Pedubast II was a pharaoh of Ancient Egypt associated with the 22nd or more likely the 23rd Dynasty. Not mentioned in all King lists, he is mentioned as a possible son and successor to Shoshenq V by Aidan Dodson and Dyan Hilton in their 2004 book The Complete Royal Families of Ancient Egypt. They date his reign at about 743–733 BC, between Shoshenq V and Osorkon IV.

Jürgen von Beckerath places Pedubast II within the reign of Piye and in the 23rd Dynasty and proposes a reign of about 736–731 BC for this pharaoh. The exact length of Pedubast's II's reign is uncertain. Pedubast II may have been the son of Iuput II and the then serving nomarch in Athribis because the king list of Piye places next to Osorkon IV a Pedubast who is called a Prince of Athribis.

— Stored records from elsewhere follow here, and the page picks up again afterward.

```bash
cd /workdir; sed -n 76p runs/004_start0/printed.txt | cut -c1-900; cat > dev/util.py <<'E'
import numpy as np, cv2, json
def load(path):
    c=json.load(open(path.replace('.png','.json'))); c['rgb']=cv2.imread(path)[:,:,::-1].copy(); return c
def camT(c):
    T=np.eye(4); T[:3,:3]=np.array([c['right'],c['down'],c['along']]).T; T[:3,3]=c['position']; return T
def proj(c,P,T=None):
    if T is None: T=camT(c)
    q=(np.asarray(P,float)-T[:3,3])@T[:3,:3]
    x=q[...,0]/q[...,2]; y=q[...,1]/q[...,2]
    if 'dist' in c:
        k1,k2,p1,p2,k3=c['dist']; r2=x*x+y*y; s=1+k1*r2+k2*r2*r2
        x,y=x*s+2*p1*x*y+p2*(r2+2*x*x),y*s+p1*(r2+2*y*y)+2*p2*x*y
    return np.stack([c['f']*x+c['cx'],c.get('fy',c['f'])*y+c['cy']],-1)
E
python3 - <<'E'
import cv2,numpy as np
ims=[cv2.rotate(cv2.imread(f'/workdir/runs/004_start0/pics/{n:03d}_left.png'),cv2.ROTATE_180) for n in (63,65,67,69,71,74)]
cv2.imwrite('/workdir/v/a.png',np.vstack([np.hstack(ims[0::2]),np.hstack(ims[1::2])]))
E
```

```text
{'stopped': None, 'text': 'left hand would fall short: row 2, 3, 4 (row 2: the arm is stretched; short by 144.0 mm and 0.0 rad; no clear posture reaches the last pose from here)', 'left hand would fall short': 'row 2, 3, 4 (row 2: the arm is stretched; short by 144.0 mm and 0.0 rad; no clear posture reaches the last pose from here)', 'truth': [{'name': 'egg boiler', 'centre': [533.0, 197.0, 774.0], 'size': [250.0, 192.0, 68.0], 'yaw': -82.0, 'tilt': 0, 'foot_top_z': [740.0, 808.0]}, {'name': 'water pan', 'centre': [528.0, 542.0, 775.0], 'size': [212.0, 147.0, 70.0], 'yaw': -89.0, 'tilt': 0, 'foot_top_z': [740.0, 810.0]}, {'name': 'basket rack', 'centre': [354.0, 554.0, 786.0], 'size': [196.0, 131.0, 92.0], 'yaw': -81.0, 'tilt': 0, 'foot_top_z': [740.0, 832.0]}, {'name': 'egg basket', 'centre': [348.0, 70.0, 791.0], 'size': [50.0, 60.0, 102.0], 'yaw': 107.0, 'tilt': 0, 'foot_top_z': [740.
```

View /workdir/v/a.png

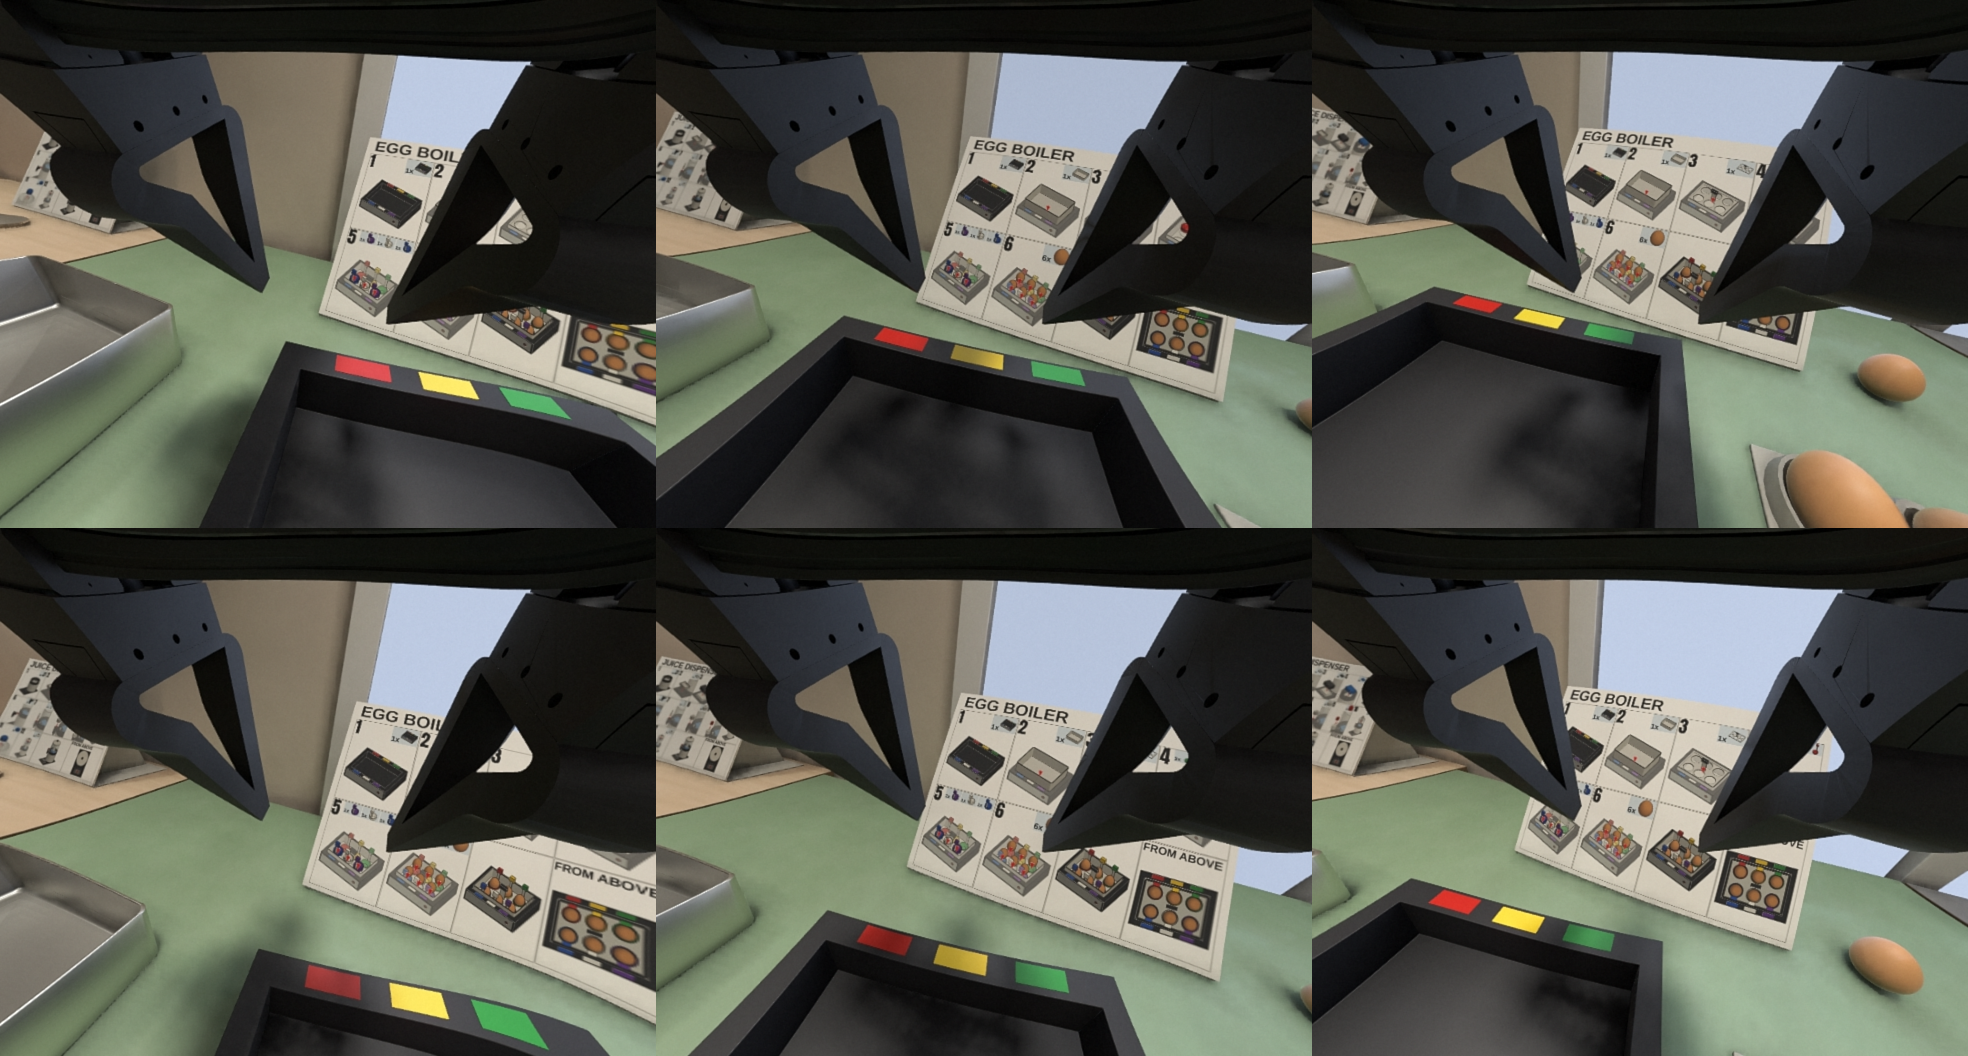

Pedubast's II's royal name or prenomen was Sehetepibenre and he is attested as a king at Tanis—or at least a local Delta ruler who controlled this city—by several stone blocks found there bearing his royal titulary. Kenneth Kitchen, however, prefers to date Pedubast II's kingship around the time of the Assyrian invasion under Esarhaddon and then Ashurbanipal in the mid-660s BC. Such is the degree of uncertainty surrounding this king's timeline during the Third Intermediate Period of Egypt (c. 1077 BC – 664 BC).